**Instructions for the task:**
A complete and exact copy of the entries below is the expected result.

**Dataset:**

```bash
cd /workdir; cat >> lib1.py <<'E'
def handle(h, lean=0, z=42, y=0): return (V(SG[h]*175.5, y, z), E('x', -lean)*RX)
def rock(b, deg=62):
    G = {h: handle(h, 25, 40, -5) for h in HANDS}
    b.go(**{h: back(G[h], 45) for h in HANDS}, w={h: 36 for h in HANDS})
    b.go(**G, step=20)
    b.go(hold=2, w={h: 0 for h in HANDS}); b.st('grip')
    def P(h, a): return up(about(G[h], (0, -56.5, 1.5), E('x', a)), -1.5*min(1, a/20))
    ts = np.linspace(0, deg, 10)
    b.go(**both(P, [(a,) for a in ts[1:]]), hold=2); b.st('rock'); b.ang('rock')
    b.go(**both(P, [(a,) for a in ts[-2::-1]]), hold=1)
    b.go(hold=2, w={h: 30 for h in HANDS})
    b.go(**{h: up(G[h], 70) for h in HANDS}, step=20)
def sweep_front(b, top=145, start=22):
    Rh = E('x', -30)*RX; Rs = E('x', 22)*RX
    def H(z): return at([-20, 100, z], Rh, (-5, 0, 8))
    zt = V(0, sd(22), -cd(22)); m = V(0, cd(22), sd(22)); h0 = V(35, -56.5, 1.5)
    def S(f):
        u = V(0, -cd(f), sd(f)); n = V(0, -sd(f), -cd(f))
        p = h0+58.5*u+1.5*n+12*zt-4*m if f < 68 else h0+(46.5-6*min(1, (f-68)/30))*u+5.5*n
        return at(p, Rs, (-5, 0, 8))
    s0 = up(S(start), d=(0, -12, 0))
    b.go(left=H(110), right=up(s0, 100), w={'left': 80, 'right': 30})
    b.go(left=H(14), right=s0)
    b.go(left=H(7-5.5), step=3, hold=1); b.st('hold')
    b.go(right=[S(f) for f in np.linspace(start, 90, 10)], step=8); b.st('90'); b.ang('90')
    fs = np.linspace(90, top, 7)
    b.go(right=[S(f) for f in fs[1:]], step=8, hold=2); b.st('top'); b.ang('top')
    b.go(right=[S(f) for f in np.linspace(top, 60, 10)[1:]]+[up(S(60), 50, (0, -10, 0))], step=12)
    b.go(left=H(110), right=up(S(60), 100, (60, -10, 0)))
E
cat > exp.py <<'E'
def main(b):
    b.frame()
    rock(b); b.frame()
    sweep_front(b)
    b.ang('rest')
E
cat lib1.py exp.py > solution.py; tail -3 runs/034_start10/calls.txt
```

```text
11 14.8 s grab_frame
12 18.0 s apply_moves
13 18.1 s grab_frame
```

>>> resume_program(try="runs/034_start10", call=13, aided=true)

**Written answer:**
```bash
cd /workdir; cat >> lib1.py <<'E'
def handle(h, lean=0, z=42, y=0): return (V(SG[h]*175.5, y, z), E('x', -lean)*RX)
def rock(b, deg=62):
    G = {h: handle(h, 25, 40, -5) for h in HANDS}
    b.go(**{h: back(G[h], 45) for h in HANDS}, w={h: 36 for h in HANDS})
    b.go(**G, step=20)
    b.go(hold=2, w={h: 0 for h in HANDS}); b.st('grip')
    def P(h, a): return up(about(G[h], (0, -56.5, 1.5), E('x', a)), -1.5*min(1, a/20))
    ts = np.linspace(0, deg, 10)
    b.go(**both(P, [(a,) for a in ts[1:]]), hold=2); b.st('rock'); b.ang('rock')
    b.go(**both(P, [(a,) for a in ts[-2::-1]]), hold=1)
    b.go(hold=2, w={h: 30 for h in HANDS})
    b.go(**{h: up(G[h], 70) for h in HANDS}, step=20)
def sweep_front(b, top=145, start=22):
    Rh = E('x', -30)*RX; Rs = E('x', 22)*RX
    def H(z): return at([-20, 100, z], Rh, (-5, 0, 8))
    zt = V(0, sd(22), -cd(22)); m = V(0, cd(22), sd(22)); h0 = V(35, -56.5, 1.5)
    def S(f):
        u = V(0, -cd(f), sd(f)); n = V(0, -sd(f), -cd(f))
        p = h0+58.5*u+1.5*n+12*zt-4*m if f < 68 else h0+(46.5-6*min(1, (f-68)/30))*u+5.5*n
        return at(p, Rs, (-5, 0, 8))
    s0 = up(S(start), d=(0, -12, 0))
    b.go(left=H(110), right=up(s0, 100), w={'left': 80, 'right': 30})
    b.go(left=H(14), right=s0)
    b.go(left=H(7-5.5), step=3, hold=1); b.st('hold')
    b.go(right=[S(f) for f in np.linspace(start, 90, 10)], step=8); b.st('90'); b.ang('90')
    fs = np.linspace(90, top, 7)
    b.go(right=[S(f) for f in fs[1:]], step=8, hold=2); b.st('top'); b.ang('top')
    b.go(right=[S(f) for f in np.linspace(top, 60, 10)[1:]]+[up(S(60), 50, (0, -10, 0))], step=12)
    b.go(left=H(110), right=up(S(60), 100, (60, -10, 0)))
E
cat > exp.py <<'E'
def main(b):
    b.frame()
    rock(b); b.frame()
    sweep_front(b)
    b.ang('rest')
E
cat lib1.py exp.py > solution.py; tail -3 runs/034_start10/calls.txt
```

```text
11 14.8 s grab_frame
12 18.0 s apply_moves
13 18.1 s grab_frame
```

>>> resume_program(try="runs/034_start10", call=13, aided=true)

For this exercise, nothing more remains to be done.